The roots of this problem go back to the beginning of this century, when instead of focusing on structural reforms that would increase productivity, too many countries became obsessed with financial services as a shortcut to growth. Some even acted as if finance would provide the next stage of capitalist development: agriculture, industry, services, and now finance.
It was a romance where regulators opted for a “light touch” approach, countries competed fiercely to become international financial centres, and there was little concern about an ever-expanding financial sector becoming detached from the economies it was meant to serve – until that became unsustainable and we descended into the global financial crisis.
Rather than treating the crisis as evidence of structural flaws, too many policymakers opted for a cyclical response, the third T of the mantra of the time: “timely, targeted and temporary” policy approaches. With growth drivers unrenewed, fiscal deficits and central bank balance sheets expanded to scales no one had imagined. Meanwhile, measures to bolster productivity were piecemeal and incoherent at best, and lacked a strategic framework.
Having suffered the consequences, a growing number of governments are putting growth at the top of their policy agendas, most vividly illustrated by the new UK government’s “mission for growth” and the implementation of emergency measures to “release the brakes”. The new US administration is likely to follow suit.
This shift is only part of the reason why I am more optimistic about medium-term growth. Another reason is the recognition that releasing the brakes must be accompanied by the emergence of a powerful new engine for tomorrow’s growth. And there is ample scientific evidence to suggest that such an engine is not only possible, but likely to come about.
Every year, incredible innovations emerge in fields like artificial intelligence, life sciences, and sustainable energy. Each innovation improves not just what we do, but how we do it. This trend is fueled by abundant private sector funding, human expertise, and expanding computer power.
In addition to these drivers, there are also potential sources of growth from the restructuring of certain sectors, creating beneficial “spillovers” across the economy. This is the case for health care, food security and defense, where there is significant scope for direct and indirect productivity gains.
This optimism is not without challenges. New growth drivers have what I call an “80/20” characteristic: 80% of the potential impact is positive, but there is also a 20% chance of a negative outcome. The challenge is to unlock the promising benefits while managing the risks. This will vary from country to country and from one operating context to the next. In the US, for example, innovators may tend to focus only on the 80% potential benefits. In Europe, regulators may be bogged down by the 20% risk.
There is also the challenge of not repeating the mistake of losing sight of the distributional consequences of globalization. We need early and sustained emphasis on the workforce-augmenting potential of these innovations, rather than their workforce-shortaging risks. Visionary leadership will play a key role here, and in navigating a fragmented world where possibilities for win-win cooperation have been replaced by division and fragmentation.

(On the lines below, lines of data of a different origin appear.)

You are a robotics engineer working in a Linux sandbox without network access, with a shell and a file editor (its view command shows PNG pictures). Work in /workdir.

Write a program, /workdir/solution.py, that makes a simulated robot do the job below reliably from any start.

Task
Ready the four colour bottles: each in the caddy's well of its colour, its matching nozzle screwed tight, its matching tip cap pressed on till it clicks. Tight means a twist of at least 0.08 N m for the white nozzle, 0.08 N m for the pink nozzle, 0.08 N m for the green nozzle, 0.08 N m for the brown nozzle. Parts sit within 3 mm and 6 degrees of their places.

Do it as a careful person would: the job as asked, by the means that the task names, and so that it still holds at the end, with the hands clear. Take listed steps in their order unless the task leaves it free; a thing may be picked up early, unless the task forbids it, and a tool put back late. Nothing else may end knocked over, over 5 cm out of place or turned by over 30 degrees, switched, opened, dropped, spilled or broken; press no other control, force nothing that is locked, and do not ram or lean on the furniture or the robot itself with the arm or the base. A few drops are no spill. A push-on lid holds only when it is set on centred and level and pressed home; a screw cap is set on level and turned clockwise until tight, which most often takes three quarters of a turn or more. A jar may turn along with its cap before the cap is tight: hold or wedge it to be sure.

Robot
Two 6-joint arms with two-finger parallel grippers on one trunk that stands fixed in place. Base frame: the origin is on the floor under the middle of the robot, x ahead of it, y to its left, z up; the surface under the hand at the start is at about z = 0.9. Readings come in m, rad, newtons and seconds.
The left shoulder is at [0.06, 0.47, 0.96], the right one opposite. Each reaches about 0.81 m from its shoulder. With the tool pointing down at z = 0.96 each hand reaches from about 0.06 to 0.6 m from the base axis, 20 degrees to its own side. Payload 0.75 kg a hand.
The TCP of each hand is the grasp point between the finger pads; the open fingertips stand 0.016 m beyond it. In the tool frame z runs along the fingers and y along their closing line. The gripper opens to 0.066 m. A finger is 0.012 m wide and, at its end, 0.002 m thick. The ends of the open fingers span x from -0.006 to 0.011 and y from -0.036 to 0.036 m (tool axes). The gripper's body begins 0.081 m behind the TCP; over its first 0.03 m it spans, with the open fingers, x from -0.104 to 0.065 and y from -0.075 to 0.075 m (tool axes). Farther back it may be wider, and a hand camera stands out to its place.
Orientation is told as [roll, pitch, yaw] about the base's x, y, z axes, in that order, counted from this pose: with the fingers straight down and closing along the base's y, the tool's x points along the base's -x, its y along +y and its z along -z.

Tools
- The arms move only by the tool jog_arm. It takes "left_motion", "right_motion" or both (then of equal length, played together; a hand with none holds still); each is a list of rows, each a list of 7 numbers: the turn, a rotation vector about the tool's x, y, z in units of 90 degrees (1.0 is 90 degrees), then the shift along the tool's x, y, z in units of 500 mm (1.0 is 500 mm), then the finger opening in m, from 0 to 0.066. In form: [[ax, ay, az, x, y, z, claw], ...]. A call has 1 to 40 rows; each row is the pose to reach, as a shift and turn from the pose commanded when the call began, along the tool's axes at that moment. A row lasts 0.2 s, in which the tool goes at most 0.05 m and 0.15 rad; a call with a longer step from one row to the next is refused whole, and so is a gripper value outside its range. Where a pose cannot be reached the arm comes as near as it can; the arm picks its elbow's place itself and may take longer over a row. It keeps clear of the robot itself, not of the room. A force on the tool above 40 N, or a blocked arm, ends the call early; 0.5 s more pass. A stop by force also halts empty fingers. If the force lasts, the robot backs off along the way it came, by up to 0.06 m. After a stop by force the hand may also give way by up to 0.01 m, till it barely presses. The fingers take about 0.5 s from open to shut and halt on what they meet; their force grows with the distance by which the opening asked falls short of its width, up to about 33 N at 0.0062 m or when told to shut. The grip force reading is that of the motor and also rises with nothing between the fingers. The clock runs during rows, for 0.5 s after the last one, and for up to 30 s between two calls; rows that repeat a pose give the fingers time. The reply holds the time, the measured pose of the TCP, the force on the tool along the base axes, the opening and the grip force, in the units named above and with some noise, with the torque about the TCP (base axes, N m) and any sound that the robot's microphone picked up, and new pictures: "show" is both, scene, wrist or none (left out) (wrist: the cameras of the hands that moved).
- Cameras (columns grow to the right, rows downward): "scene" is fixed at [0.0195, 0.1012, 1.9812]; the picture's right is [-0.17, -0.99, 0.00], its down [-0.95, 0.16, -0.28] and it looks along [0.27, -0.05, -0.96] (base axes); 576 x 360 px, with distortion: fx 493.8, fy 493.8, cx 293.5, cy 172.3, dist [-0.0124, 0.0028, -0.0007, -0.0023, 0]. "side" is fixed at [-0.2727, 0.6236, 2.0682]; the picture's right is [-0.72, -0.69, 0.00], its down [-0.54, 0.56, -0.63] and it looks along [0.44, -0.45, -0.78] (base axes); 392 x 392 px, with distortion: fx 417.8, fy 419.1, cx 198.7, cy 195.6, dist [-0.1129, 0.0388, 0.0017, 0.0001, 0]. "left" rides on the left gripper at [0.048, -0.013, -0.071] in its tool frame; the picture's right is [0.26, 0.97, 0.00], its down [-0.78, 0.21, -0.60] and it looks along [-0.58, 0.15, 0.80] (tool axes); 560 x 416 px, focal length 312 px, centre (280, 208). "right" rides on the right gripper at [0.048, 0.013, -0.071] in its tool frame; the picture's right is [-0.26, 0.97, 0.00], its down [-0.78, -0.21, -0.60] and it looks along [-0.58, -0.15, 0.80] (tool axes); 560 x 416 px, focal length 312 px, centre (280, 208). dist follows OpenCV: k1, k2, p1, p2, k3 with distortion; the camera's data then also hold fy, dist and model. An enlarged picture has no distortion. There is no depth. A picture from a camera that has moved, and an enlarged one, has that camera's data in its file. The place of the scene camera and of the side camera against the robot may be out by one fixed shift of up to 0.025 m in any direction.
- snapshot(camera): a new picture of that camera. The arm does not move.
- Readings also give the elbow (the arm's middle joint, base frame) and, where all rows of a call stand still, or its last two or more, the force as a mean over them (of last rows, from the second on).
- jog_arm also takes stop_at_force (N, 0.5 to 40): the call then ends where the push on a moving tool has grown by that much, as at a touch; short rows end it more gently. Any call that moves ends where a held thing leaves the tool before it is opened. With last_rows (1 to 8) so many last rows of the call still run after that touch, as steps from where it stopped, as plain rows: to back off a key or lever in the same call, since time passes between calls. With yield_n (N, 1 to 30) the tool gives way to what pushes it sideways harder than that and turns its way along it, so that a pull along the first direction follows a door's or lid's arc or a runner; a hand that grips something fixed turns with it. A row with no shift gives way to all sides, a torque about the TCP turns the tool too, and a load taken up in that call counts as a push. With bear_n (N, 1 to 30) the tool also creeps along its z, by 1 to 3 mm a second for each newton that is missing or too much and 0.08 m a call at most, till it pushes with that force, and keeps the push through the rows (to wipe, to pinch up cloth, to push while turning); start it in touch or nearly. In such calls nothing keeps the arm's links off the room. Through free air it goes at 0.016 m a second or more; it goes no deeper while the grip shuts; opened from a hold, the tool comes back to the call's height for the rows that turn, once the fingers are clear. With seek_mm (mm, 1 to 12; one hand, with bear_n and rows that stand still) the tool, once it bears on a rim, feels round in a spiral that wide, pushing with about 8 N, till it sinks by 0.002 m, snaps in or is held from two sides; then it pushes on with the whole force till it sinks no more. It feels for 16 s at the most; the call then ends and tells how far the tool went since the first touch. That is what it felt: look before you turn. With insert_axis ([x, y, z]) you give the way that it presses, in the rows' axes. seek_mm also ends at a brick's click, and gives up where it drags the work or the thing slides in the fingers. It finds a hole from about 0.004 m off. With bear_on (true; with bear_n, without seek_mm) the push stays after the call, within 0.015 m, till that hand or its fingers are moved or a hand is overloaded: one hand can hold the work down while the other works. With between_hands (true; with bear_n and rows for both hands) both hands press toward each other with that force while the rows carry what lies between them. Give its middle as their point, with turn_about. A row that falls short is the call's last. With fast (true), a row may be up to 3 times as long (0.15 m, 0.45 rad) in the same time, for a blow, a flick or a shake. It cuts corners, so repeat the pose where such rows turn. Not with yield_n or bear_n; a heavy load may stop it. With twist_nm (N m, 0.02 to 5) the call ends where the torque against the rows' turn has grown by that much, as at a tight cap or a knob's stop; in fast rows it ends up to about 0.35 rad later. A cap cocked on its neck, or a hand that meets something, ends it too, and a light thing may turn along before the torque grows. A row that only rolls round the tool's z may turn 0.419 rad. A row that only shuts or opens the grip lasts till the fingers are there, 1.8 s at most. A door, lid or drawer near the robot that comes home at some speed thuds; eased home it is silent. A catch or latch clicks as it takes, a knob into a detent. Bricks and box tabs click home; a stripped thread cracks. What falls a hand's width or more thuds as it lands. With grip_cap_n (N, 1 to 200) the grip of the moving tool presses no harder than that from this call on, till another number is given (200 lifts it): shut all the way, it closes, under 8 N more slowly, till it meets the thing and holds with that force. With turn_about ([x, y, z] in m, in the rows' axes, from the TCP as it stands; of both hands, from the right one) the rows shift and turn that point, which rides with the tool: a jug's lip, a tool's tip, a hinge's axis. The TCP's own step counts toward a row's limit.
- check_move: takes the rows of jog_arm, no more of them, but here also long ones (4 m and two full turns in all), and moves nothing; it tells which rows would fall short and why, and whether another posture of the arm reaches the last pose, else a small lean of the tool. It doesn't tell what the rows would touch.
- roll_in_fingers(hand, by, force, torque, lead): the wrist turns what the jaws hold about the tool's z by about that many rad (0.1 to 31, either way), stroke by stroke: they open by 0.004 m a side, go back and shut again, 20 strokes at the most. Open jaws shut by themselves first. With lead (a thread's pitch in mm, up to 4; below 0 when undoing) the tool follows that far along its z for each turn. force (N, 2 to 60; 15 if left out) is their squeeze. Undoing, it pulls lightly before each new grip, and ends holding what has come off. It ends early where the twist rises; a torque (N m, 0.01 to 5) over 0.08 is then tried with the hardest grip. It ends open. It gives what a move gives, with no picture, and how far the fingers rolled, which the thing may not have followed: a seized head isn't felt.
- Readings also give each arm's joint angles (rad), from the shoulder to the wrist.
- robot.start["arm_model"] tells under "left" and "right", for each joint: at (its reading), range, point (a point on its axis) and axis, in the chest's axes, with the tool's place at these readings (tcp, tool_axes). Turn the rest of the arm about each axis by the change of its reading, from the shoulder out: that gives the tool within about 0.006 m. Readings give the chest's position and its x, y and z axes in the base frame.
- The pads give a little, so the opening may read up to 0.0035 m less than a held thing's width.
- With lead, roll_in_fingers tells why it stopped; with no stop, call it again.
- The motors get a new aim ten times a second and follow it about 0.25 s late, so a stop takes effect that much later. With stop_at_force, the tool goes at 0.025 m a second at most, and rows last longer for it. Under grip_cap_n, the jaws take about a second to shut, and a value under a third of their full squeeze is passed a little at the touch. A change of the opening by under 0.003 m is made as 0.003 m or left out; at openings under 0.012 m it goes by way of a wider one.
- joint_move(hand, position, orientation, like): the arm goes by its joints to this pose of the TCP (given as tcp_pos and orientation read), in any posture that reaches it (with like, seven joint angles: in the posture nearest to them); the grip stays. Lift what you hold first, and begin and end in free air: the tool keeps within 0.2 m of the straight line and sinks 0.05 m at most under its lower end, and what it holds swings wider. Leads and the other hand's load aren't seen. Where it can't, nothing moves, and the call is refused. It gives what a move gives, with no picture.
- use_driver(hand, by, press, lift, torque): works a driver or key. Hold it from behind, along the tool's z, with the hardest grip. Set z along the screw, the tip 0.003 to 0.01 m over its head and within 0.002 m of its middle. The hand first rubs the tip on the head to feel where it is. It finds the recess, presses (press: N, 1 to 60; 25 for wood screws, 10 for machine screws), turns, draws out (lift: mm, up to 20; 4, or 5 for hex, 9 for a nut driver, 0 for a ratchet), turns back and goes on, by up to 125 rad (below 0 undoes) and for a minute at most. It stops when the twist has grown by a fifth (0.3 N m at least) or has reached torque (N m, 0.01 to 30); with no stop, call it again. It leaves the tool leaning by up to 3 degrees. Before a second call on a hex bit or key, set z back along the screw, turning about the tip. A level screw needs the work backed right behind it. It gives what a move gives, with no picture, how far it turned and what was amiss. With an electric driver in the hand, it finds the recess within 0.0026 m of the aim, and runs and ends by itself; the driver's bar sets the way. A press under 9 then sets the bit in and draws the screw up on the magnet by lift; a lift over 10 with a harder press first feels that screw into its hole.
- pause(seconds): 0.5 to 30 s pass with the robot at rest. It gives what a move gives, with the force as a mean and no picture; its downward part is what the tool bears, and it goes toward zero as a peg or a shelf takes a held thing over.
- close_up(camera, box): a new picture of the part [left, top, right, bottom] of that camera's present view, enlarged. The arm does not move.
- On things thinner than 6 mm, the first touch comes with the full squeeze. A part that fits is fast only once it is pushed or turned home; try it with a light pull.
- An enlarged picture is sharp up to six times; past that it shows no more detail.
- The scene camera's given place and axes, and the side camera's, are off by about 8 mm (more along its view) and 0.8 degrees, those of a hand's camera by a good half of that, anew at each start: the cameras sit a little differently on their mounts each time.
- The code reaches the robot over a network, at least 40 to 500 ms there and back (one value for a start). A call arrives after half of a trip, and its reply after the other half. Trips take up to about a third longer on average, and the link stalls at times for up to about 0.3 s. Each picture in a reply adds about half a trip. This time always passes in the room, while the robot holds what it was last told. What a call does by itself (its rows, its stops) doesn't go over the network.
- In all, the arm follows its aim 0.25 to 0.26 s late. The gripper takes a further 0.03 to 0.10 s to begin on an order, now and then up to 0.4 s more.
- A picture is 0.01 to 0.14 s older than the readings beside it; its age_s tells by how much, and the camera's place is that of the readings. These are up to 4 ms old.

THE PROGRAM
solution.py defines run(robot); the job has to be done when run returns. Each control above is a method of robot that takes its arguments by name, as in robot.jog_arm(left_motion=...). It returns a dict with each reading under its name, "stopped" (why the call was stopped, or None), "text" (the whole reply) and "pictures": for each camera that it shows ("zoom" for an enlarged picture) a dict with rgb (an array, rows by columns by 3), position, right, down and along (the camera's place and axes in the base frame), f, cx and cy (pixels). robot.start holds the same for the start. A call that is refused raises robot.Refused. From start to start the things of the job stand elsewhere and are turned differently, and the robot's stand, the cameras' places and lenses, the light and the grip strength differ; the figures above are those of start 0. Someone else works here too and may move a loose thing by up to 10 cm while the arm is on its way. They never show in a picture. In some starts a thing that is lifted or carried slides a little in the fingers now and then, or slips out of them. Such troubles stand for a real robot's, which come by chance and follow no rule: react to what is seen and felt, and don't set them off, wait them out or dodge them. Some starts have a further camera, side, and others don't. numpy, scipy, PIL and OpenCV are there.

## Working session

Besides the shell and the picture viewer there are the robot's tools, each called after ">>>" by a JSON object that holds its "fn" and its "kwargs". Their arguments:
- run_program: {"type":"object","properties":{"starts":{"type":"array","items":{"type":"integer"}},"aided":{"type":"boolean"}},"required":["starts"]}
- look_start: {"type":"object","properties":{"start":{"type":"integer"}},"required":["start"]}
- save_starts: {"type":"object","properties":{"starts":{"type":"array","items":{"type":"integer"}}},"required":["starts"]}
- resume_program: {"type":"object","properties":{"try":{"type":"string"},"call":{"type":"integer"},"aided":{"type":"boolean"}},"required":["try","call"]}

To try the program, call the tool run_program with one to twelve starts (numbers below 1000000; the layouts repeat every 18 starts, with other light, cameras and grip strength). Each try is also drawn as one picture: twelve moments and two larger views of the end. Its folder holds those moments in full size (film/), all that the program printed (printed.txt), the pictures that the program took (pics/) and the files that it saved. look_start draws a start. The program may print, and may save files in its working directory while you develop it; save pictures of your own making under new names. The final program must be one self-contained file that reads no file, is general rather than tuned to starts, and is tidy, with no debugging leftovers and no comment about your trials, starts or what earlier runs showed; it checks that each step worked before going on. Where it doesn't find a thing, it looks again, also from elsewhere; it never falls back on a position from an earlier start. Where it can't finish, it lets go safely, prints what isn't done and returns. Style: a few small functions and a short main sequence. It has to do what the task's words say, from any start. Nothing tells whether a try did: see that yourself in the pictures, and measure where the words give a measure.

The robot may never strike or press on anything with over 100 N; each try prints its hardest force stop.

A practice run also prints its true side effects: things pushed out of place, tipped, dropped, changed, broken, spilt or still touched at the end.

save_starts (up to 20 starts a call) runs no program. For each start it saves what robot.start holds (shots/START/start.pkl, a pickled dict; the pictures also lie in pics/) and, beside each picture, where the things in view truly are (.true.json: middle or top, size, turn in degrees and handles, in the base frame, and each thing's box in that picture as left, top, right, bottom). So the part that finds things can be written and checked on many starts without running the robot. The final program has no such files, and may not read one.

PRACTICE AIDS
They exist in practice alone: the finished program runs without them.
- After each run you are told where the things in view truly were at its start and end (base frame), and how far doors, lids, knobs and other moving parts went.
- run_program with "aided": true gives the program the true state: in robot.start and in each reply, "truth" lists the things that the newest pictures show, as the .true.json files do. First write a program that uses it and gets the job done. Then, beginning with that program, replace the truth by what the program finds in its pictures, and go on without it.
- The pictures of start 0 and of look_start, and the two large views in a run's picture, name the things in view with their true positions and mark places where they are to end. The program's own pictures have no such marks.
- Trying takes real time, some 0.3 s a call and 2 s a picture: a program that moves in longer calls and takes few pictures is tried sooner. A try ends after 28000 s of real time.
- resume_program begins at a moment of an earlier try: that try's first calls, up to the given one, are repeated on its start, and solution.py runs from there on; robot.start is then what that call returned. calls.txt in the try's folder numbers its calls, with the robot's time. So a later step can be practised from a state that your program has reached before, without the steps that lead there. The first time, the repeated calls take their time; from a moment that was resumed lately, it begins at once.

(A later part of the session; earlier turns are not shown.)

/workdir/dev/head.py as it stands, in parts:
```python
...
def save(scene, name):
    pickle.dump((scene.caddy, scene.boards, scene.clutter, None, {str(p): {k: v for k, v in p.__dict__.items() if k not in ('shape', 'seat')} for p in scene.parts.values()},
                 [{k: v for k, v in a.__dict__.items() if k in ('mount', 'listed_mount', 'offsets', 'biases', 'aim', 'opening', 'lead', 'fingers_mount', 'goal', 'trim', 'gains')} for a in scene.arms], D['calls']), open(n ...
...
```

But while the challenges are real, they are not enough to dampen my optimism: the potential for exponential growth is real and promising.
For many years I have worried that our generation would leave our children a world of inadequate growth, terrible inequality, broken public services, high debt, and a scarred planet. Today I am more hopeful that we have powerful new tools to overcome this terrible legacy and ensure our children live in a more prosperous, sustainable and equal world.